Post Title: Upside-Down Flowers
Post Date: May 30, 2015
In which case, I sit with my grandma in her living room and we discuss Mother’s Day because that’s when my brother’s supposed to visit with his new daughter…. While my grandma talks and has cancer, the clock rings twelve and I can’t hear her because the tumor presses on her vocal cords.
“Should I tell your brother? About the cancer?” My Grandma is 89; I’m 37. We consult.
Finally: “He should know before he gets out here, I think.”
And I have a McDonald’s cup of coffee in hand because, anxious, I drove past my grandma’s house on the first run and found myself in a foreign parking lot, and so why not buy coffee?
My grandma points out a quilt that she’s displayed in her front room forever. “That’ll be yours. There’s a mistake in it, though.”

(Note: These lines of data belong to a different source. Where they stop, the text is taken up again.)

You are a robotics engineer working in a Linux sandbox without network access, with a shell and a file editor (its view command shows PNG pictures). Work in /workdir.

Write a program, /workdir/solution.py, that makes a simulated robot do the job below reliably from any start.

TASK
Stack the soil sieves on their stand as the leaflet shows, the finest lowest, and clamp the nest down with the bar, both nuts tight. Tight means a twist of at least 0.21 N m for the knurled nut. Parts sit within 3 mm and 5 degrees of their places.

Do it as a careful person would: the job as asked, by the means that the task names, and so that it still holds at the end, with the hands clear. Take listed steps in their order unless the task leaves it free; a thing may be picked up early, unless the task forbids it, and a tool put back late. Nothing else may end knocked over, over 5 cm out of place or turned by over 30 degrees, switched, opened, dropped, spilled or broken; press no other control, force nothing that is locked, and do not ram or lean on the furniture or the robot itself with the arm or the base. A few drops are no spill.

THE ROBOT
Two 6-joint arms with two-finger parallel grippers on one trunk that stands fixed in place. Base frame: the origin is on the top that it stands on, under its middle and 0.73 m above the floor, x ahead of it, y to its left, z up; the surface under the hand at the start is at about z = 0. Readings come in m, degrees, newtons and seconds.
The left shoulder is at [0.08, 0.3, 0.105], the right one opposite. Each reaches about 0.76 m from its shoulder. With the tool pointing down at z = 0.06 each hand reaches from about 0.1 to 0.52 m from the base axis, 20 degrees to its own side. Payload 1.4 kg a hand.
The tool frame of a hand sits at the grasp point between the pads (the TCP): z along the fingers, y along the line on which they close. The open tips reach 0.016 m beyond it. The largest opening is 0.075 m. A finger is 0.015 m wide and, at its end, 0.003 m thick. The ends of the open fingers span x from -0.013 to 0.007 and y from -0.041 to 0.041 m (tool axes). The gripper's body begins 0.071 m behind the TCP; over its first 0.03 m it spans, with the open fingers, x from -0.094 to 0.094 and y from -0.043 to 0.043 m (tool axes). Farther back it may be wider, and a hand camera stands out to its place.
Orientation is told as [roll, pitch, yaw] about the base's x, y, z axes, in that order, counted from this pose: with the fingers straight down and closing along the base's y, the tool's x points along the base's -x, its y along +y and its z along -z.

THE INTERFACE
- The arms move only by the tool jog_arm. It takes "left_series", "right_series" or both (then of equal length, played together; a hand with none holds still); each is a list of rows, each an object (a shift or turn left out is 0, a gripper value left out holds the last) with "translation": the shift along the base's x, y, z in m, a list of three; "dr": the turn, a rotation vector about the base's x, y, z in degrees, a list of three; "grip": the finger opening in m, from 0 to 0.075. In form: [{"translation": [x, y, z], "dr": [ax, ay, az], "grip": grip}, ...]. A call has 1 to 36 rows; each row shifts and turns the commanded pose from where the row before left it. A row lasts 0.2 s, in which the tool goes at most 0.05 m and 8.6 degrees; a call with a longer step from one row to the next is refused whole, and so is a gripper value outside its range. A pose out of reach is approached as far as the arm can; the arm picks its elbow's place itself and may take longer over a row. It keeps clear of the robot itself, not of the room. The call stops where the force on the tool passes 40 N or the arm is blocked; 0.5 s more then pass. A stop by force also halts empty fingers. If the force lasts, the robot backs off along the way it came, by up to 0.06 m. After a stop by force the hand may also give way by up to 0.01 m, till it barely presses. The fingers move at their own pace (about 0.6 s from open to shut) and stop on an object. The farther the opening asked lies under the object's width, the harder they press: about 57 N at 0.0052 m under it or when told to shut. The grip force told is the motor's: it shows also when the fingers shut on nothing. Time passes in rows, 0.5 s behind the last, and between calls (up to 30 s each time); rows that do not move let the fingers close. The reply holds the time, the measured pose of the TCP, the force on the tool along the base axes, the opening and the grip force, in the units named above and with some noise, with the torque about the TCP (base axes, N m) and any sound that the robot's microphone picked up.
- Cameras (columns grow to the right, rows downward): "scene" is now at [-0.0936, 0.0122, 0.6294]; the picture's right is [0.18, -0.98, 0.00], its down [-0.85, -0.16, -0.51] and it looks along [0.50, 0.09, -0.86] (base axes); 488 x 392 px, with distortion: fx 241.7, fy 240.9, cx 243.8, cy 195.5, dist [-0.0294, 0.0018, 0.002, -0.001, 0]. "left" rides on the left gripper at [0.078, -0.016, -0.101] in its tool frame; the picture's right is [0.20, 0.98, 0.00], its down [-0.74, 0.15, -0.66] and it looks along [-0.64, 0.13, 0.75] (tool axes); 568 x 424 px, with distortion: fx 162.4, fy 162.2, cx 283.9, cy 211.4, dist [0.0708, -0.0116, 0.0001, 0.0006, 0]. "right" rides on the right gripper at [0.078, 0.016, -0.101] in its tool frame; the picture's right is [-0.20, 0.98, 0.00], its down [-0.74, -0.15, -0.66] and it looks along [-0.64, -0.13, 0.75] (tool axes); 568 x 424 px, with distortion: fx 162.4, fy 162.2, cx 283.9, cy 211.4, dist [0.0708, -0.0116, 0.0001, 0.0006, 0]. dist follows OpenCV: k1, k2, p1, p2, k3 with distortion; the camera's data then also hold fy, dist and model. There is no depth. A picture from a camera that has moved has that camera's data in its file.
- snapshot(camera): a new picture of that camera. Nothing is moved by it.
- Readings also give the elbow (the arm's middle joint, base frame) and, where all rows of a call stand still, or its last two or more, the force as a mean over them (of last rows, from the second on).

She proceeds to tell me how she’s made these errors in all her quilts, some that she’s painstakingly corrected with scissors, needles, and thread before her retinas finally gave out. She says she misses hand-quilting and I say that I get it. If you took writing away from me, I would be empty and how dare life grant you a passion and take it away so that you die with your hands tied behind your back.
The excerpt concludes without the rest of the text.